You've Got to Admit It's Getting Better

You’ve Got to Admit It’s Getting Better

Classical music as a genre has been too fixated on the past, so it goes to follow that most classical music enthusiasts would believe in yesterday more than in the here and now, but I’ve been experiencing a greater openness to new music than ever before.

Written By

Frank J. Oteri

Frank J. Oteri is an ASCAP-award winning composer and music journalist. Among his compositions are Already Yesterday or Still Tomorrow for orchestra, the "performance oratorio" MACHUNAS, the 1/4-tone sax quartet Fair and Balanced?, and the 1/6-tone rock band suite Imagined Overtures. His compositions are represented by Black Tea Music. Oteri is the Vice President of the International Society for Contemporary Music (ISCM) and is Composer Advocate at New Music USA where he has been the Editor of its web magazine, NewMusicBox.org, since its founding in 1999.

I’ve been staying up late into the night these past few days to make time to be one of the invited bloggers over at ArtsJournal for a four-day debate on whether classical music is in the best of times or the worst.

It’s a discussion well worth following and contributing to which you can do by visiting them. But I thought it might be interesting to get another discussion going here about what readers perceive to be the role of new American music versus the larger monolith of classical music now versus twenty years ago.

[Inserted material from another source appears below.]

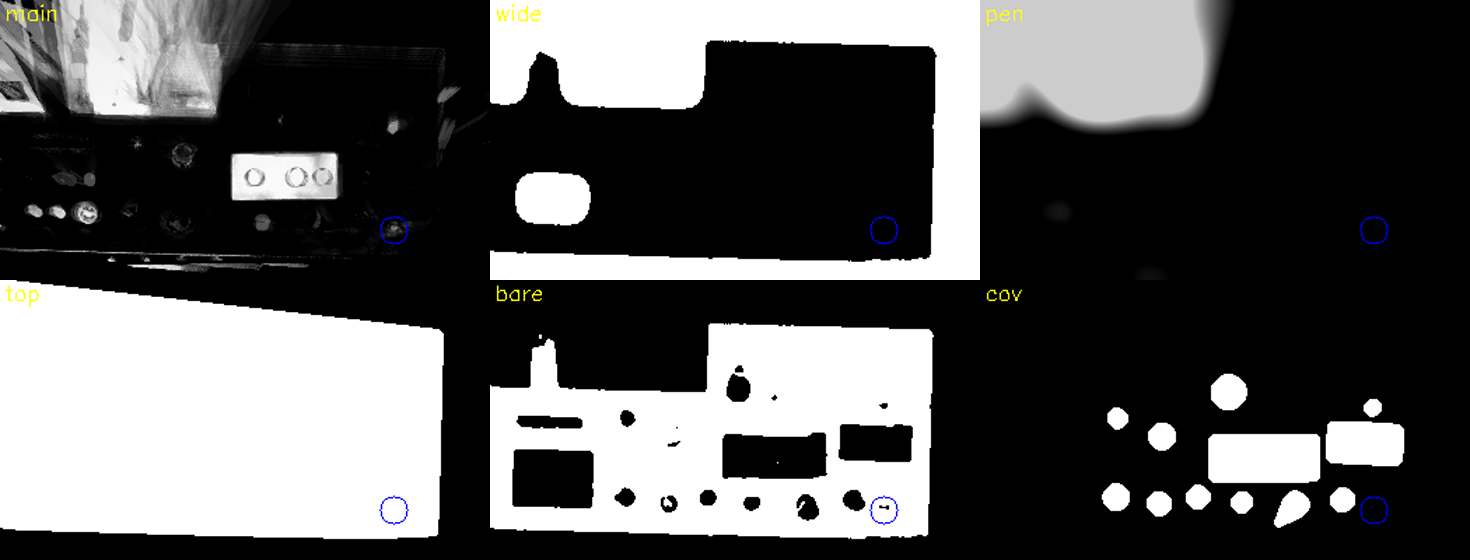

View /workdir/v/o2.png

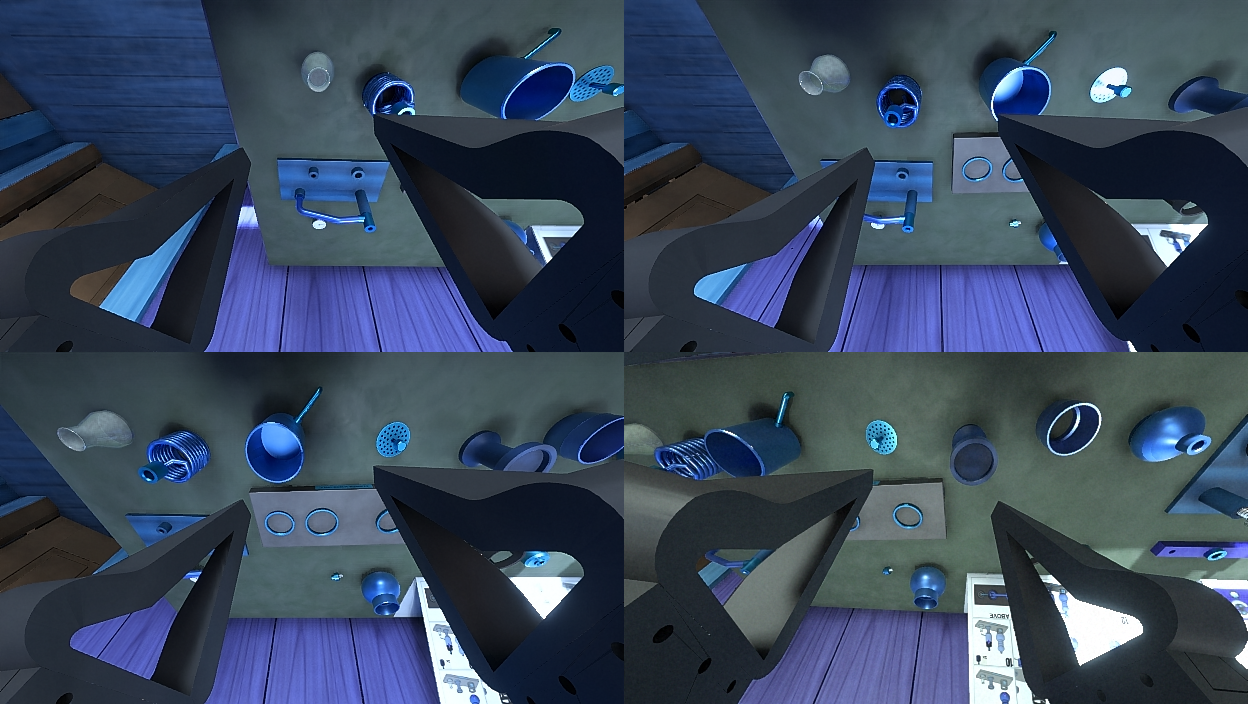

Classical music as a genre has been too fixated on the past—and that is how it has been mostly marketed to the general public to this day—so it goes to follow that most classical music enthusiasts would believe in yesterday more than in the here and now, but I’ve been experiencing a greater openness to new music than ever before both from audiences and the industry surrounding this music. There are more opportunities for performances, repeat performances, recordings, collaborations, you name it, and they are now frequently more successful than the standard fare, even at the most seemingly impenetrable places. A few months ago, the Metropolitan Opera announced more upcoming commissions than at any other time since Puccini was new music. And Carnegie Hall—I always used to sigh when people told the old joke: “How to you get to Carnegie Hall? Practice, practice” (Hmm, not if all you do is new music). But now there’s a thriving new music scene in the basement thanks to Zankel Hall and it’s probably the most exciting part of the complex to be in most of the time, except when there’s a premiere in the main hall which is no longer such a rarity.

So does this mean everyone has finally started realizing that the future is what it should really be about?